Studio album by Def Leppard
- Released: 30 October 2015
- Recorded: 2014–2015
- Studio: Joe's Garage in Dublin, Ireland and Phil's Sweat Shop, California, US
- Genre: Hard rock
- Length: 52:39
- Label: Bludgeon Riffola/Mailboat (US); earMUSIC (Europe);
- Producer: Ronan McHugh; Def Leppard;

Def Leppard chronology
| Viva! Hysteria (2013) | Def Leppard (2015) | And There Will Be a Next Time... Live from Detroit (2017) |

Singles from Def Leppard
- "Let's Go" Released: 15 September 2015; "Dangerous" Released: 12 February 2016; "Man Enough" Released: 4 April 2016; "We Belong" Released: 8 December 2016;

Music video
- "We Belong" on YouTube

= Def Leppard (album) =

Def Leppard is the eleventh studio album by the English rock band Def Leppard, released on 30 October 2015. The band's first studio album since 2008's Songs from the Sparkle Lounge (marking the longest gap between two studio albums in their career) and their first on earMUSIC Records, it became their seventh top ten album on the Billboard 200 after debuting at number 10. The first single "Let's Go" was released 15 September 2015, alongside the artwork and track listing.

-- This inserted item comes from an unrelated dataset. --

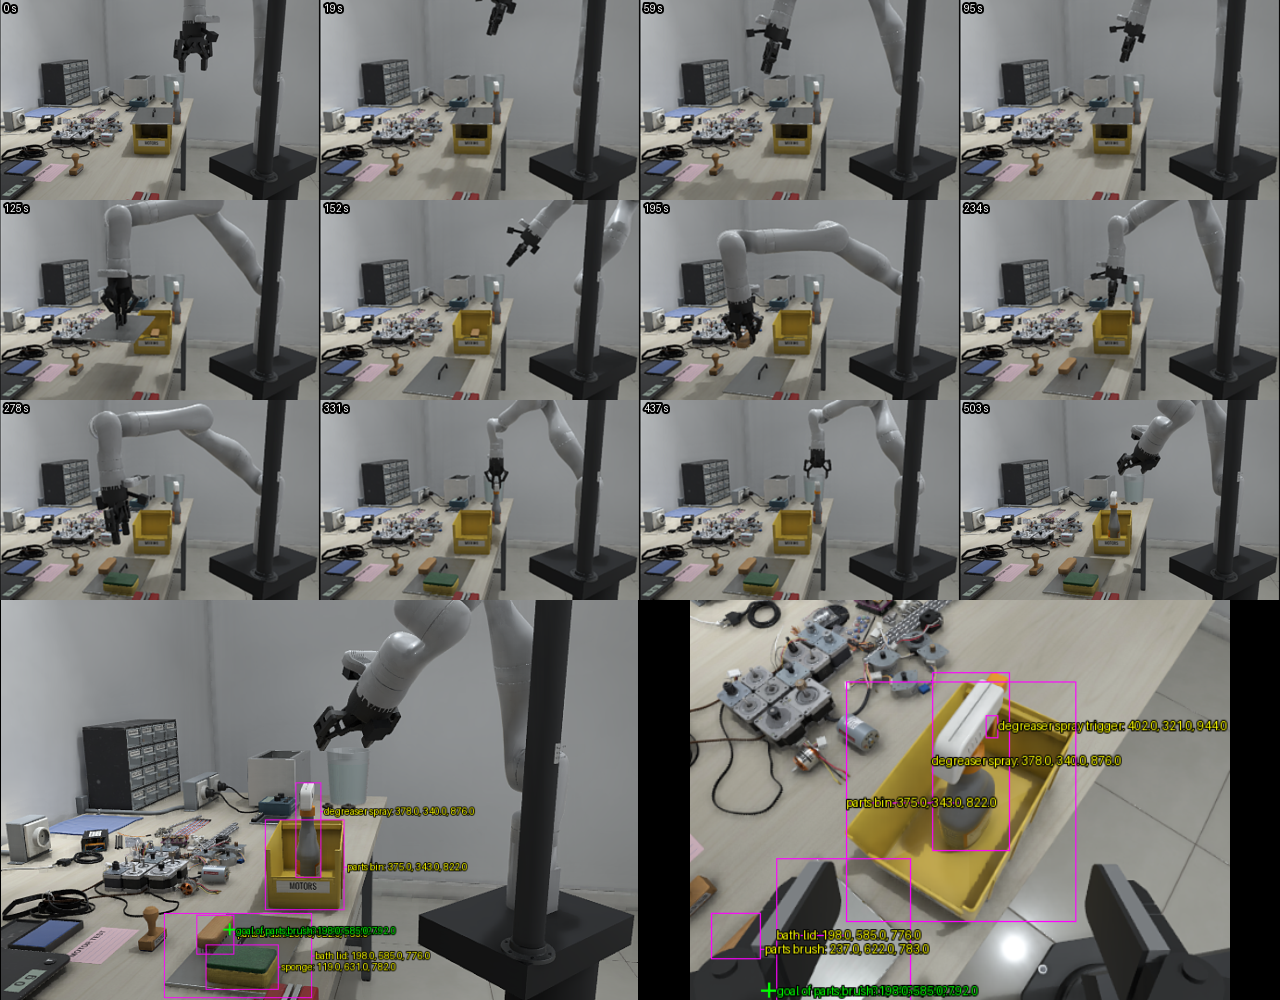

The album was produced by Ronan McHugh and Def Leppard. It won a 2016 Classic Rock Roll of Honours Award for Album of the Year.

==Background==
In August 2015, singer Joe Elliott stated that the album would consist of 14 tracks with a running time of around 55 minutes. Regarding the sound of the album, he explained "It's just called Def Leppard because that's what it sounds like. It doesn't sound like any one specific era of Def Leppard. It's got everything. [...] Every single aspect of anything we've ever wanted to put out — acoustic, heavy, soft, slow, fast — it's there. That's why we call it Def Leppard because, just like Queen were, we're capable of coming up with vastly different kinds of songs."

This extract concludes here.